Ce n’était pas encore lancé, mais on sentait le début d’un engouement pour la course à pied. Je le mets sur le compte de la victoire de l’Américain Franck Shorter, aux Jeux olympiques de Munich[en 1972]. Cela a entraîné un grand mouvement aux Etats-Unis. La firme Nike a commencé à développer ses fameuses chaussures avec la semelle gaufrée. J’étais aux Etats-Unis à cette époque [comme professeur de français], les gens commençaient à faire ce qu’ils appelaient du « running », du « jogging ».
Le niveau était plutôt élevé parmi les participants de ce premier marathon, puisque le dernier arrivant a franchi la ligne en seulement un peu plus de 3 h 20 min…
La course était ouverte, mais les participants étaient vraiment des spécialistes, qui pratiquaient de la course à pied « sérieuse », avec au moins trois entraînements par semaine. Maintenant, beaucoup de gens qui font le Marathon de Paris dimanche se sont entraînés une ou deux fois par semaine.
Parmi les inscrits en 2016, il y a environ 25 % de femmes. Il y a quarante ans, il n’y en avait aucune.
Oui, c’était exclusivement des hommes, même s’il y avait quelques pionnières, par ailleurs. L’état d’esprit était extrêmement rétrograde. Les instances internationales ont interdit très longtemps aux femmes de courir le 800 m [hormis les Jeux de 1928, elles ont dû attendre 1960 et les Jeux de Rome pour pouvoir s’aligner sur le double tour de piste]. La course, même de courte distance, n’était pas prévue pour les femmes. L’argument était que ce n’était pas féminin. On a entendu cela pour la boxe, le judo, le lancer de marteau, le rugby
A l’époque, pour la première édition, la course aurait pu s’appeler le « marathon du bois de Boulogne » puisqu’il n’en sortait pas…
Nous sommes partis du stade Jean-Bouin, pendant le grand meeting international, avec entre autres, Guy Drut, qui venait d’être champion olympique à Montréal (110 m haies). Après un tour de stade devant les spectateurs, nous sommes partis dans le bois de Boulogne, où nous avons fait des grands huit à travers le bois, toujours sur route, pas sur les chemins. nous avons couru une quarantaine de kilomètres là-dedans, puis nous sommes rentrés dans le stade pour terminer à peine 300 mètres sur la piste. Les spectateurs du meeting nous ont vus arriver.
Y avait-il beaucoup de public au bord du parcours ?
Non, pas grand monde. Je me rappelle très bien avoir vu ma femme sept huit fois, et mon père qui me suivait à vélo. Quand j’ai porté mon attaque, vers le 30e kilomètre, j’étais seul en tête et mon père ne devait pas se rapprocher, sous peine d’être disqualifié.

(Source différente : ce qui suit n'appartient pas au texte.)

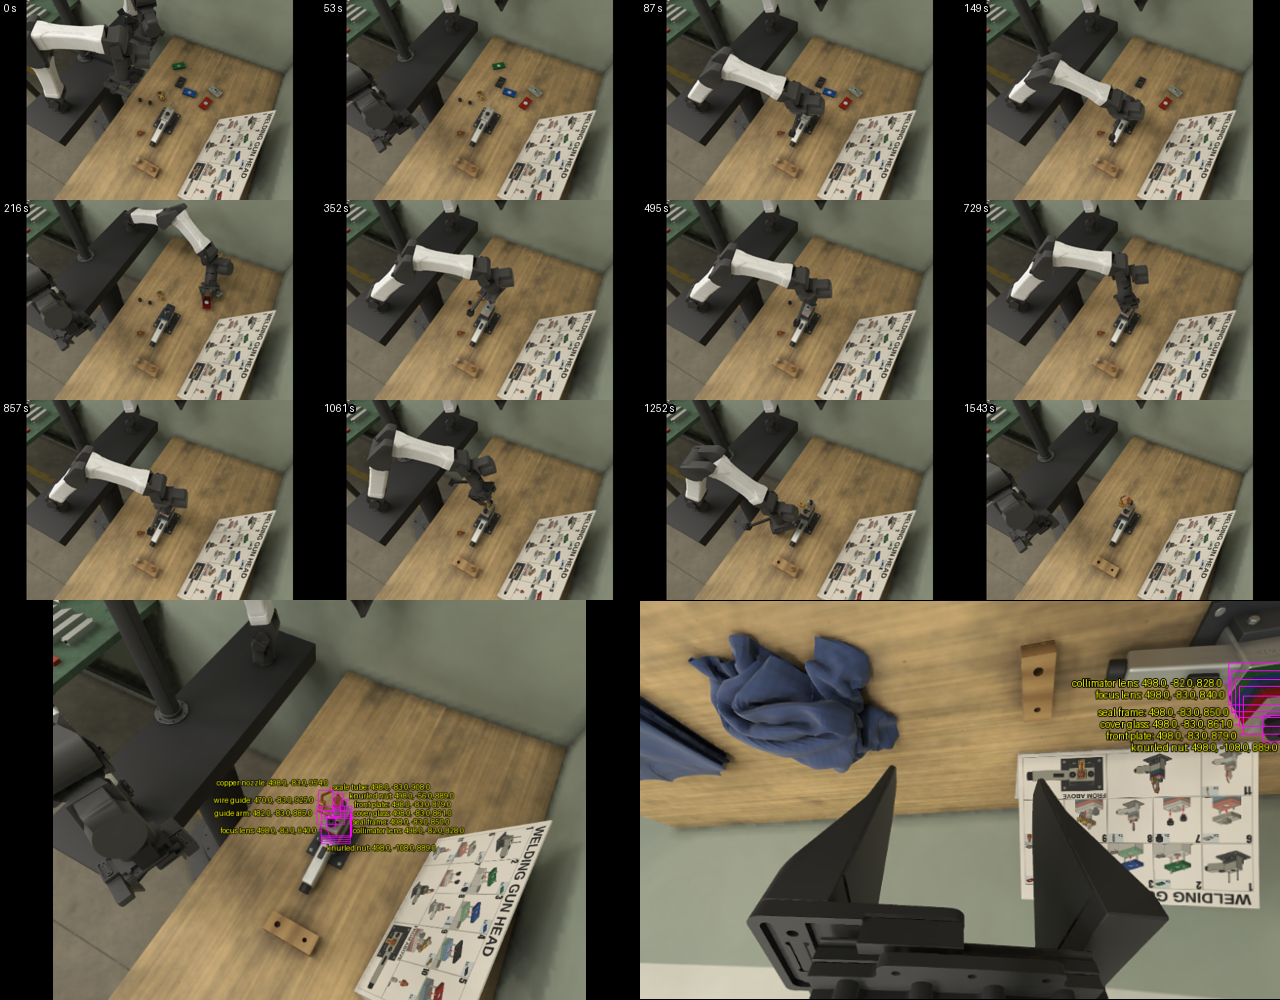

A l’époque il y avait bien une dizaine de vélos qui suivaient derrière le peloton. Les promeneurs du bois de Boulogne nous regardaient de manière curieuse.
Le parcours était beaucoup plus dur que celui d’aujourd’hui. Le bois de Boulogne, ça monte et ça descend. Ce n’est pas le Tourmalet, mais c’est assez casse-pattes. Comme j’avais été étudiant Porte Dauphine, je faisais mes 20 kilomètres tous les matins avant d’aller en cours, et je rencontrais les dames, souvent les mêmes, aux mêmes endroits ! Le bois de Boulogne, c’était mon terrain d’entraînement.
Cette année, le vainqueur, à condition de courir en moins de 2 h 11 min 45 s, remportera 50 000 euros de prime de victoire. Même cagnotte pour la première femme, à condition que son chrono soit inférieur à 2 h 23 min. Et vous, combien votre victoire à Paris vous a-t-elle rapporté ?
Si vous le voulez en dollars ou en euros, ou en francs, ça représente la même chose : zéro. [Rires.]
Mais vous aviez reçu un lot quand même, un jambon ou quelque chose comme ça, non ?
J’ai gagné beaucoup de jambons dans ma vie. J’ai même gagné un cochon un jour, dans une course en Normandie ! Mais le jour du Marathon, c’était un championnat de la Fédération française d’athlétisme. Le premier a eu le droit à une médaille, et c’est tout. Je l’ai gardée précieusement, bien sûr.